Employee Social Security Number
Enter the injured employee’s social security number.

Board File Number
If you know the file number assigned by the Workers’ Compensation Board, enter it here.

Respondent

Name
Enter the employer’s name.

Street/P.O. Box
Enter the employer’s mailing address.

City, State, Zip
Enter the city, state and zip code of the employer’s mailing address.

Respondent

Name
Enter the name of the insurance company or 3rd-party administrator (if there is one) who represents the employer’s interest in this workers’ compensation claim.

Street/P.O. Box
Enter the insurance company or 3rd-party administrator’s mailing address.

City, State, Zip
Enter the city, state and zip code of the insurance company or 3rd-party administrator’s mailing address.

On ___/___/____, ________ experienced a work-related injury while working for ________.
MM DD YYYY Employee Name Employer Name
Enter the date (month, day, year) of the employee’s injury on the first line.
Enter the injured employee’s name (first name, middle initial and last name) on the second line.
Enter the employer’s name on the third line.

Describe how the injury occurred:
Enter a brief description of how the injury occurred.

List body part(s) injured:
Enter a list of the body parts affected by the injury or illness.
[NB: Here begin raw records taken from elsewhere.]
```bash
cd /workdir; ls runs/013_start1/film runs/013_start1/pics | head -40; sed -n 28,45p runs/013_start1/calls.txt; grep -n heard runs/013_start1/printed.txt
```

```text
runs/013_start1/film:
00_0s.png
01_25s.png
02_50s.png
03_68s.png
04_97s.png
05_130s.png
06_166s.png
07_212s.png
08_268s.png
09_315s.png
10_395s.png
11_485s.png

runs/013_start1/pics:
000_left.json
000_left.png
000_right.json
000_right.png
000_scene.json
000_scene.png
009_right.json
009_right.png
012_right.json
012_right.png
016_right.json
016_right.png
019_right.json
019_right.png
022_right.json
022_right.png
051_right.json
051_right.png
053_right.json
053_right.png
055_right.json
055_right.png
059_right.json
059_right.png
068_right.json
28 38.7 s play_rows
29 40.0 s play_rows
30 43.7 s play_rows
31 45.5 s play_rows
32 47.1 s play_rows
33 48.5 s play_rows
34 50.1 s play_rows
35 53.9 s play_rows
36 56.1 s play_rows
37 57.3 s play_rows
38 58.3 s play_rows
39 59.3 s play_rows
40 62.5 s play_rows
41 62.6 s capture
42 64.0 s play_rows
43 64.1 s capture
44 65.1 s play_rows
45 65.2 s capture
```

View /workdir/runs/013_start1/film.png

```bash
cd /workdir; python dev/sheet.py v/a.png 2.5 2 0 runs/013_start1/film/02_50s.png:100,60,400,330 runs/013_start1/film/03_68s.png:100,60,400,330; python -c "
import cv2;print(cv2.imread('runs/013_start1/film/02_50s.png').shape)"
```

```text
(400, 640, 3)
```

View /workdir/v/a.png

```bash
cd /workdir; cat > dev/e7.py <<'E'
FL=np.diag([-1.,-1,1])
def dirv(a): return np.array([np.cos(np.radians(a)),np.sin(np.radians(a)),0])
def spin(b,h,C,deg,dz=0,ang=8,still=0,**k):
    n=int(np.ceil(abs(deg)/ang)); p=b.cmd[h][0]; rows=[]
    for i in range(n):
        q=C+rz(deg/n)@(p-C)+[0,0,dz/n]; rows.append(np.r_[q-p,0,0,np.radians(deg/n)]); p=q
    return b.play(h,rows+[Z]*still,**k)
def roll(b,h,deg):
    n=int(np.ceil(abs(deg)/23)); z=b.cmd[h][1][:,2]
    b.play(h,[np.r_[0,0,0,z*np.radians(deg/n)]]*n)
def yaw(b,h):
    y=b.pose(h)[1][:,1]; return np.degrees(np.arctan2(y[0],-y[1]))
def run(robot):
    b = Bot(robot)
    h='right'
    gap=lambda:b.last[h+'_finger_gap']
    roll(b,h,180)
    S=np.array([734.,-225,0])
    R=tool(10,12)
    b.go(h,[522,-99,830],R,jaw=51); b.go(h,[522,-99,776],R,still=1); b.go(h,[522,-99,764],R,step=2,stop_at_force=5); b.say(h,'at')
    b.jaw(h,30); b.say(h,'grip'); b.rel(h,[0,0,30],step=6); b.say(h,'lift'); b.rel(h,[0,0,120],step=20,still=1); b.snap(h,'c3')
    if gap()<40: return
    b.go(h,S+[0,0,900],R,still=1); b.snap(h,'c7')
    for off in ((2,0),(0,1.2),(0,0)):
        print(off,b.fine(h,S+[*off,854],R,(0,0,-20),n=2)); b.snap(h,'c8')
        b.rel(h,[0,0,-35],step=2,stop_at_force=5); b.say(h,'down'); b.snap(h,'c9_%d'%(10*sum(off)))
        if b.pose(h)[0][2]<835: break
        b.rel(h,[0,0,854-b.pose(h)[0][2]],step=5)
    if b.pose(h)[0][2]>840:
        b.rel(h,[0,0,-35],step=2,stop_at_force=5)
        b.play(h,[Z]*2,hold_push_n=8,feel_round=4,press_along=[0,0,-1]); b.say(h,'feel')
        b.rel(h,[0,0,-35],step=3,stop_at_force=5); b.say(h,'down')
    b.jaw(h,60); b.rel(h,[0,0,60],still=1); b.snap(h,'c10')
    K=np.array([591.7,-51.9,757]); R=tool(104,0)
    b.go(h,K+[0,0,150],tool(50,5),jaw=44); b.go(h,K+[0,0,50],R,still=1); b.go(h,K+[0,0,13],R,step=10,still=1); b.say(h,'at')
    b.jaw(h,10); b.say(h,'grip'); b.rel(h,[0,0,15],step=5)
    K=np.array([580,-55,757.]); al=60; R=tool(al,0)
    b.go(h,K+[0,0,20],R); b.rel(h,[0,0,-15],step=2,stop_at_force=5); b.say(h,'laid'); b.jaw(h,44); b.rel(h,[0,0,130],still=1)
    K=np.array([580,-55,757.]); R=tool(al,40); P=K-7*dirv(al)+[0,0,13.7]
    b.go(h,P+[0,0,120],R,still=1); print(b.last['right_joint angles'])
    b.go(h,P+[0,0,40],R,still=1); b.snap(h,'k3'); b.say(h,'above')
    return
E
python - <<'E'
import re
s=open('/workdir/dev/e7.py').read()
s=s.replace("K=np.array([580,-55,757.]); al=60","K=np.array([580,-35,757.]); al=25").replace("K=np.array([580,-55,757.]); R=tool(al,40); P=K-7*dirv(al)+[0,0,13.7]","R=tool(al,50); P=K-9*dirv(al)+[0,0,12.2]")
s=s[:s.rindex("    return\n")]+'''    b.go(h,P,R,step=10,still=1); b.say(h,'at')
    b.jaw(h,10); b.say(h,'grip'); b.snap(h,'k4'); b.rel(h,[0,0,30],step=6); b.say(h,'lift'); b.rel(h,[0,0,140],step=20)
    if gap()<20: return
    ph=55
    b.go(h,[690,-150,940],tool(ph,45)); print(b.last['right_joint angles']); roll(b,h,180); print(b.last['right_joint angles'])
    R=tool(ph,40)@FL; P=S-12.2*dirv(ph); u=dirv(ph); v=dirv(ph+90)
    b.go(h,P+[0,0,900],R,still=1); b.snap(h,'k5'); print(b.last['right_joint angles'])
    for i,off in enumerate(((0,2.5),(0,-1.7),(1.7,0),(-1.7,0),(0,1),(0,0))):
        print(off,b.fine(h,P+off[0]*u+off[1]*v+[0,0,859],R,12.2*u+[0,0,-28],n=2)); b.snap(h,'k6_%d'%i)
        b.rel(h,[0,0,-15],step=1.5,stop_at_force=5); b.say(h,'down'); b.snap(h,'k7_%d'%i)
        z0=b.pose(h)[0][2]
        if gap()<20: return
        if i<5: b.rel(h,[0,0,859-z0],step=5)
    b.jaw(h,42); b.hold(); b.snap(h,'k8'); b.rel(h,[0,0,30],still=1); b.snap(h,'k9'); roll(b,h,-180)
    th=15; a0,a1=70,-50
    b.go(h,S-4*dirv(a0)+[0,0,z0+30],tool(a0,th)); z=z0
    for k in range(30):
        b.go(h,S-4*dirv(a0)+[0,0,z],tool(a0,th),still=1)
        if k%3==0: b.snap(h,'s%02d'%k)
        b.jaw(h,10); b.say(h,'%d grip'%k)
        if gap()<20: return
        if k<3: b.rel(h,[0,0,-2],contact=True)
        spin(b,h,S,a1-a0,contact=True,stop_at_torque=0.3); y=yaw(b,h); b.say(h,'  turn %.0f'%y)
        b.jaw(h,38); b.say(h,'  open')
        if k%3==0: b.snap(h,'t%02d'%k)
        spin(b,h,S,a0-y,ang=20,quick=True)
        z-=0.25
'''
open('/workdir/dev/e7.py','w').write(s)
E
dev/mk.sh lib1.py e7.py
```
When specifying a part of the body, be sure to indicate whether it is “left” or “right.” When the injury involves fingers or toes, use the numbers one through five to describe the body part. (One is the thumb or big toe; five is the little finger or little toe.)

The employee_______________ lose time from work.
Did, Did Not (Select One)
If the injured employee has lost a day or more from work, enter “did.” If the injured employee has not lost a day or more from work, enter “did not.”

WHEREFORE, the petitioner asks the Board to order the following benefits pursuant to 39‑A M.R.S.A. (check all that apply):
___ Weekly lost time benefits
___ Protection of the Act
___ Specific loss benefits
If the injured employee has been incapacitated for more than seven days, check “Weekly lost time benefits.”
If the injured employee seeks to protect their rights under the Workers’ Compensation Act, check “Protection of the Act.”
If the injured employee has suffered a dismemberment or the total loss of an eye due to the work-related injury, check “Specific loss benefits.”

____________________________
Signature of Petitioner
This line must be signed by the injured employee or their representative.

Dated: ___/___/____
MM DD YYYY
Enter the date (month, day, year) that this form was signed by the injured employee or their representative.

______________________________
Name of Petitioner’s Attorney or Advocate (If Any)
If the injured employee is represented by an attorney or advocate, enter the name of the employee’s attorney or advocate.

______________________________
Street/P.O. Box
Enter the attorney or advocate’s mailing address.

______________________________
City, State, Zip
Enter the city, state and zip code of the attorney or advocate’s mailing address.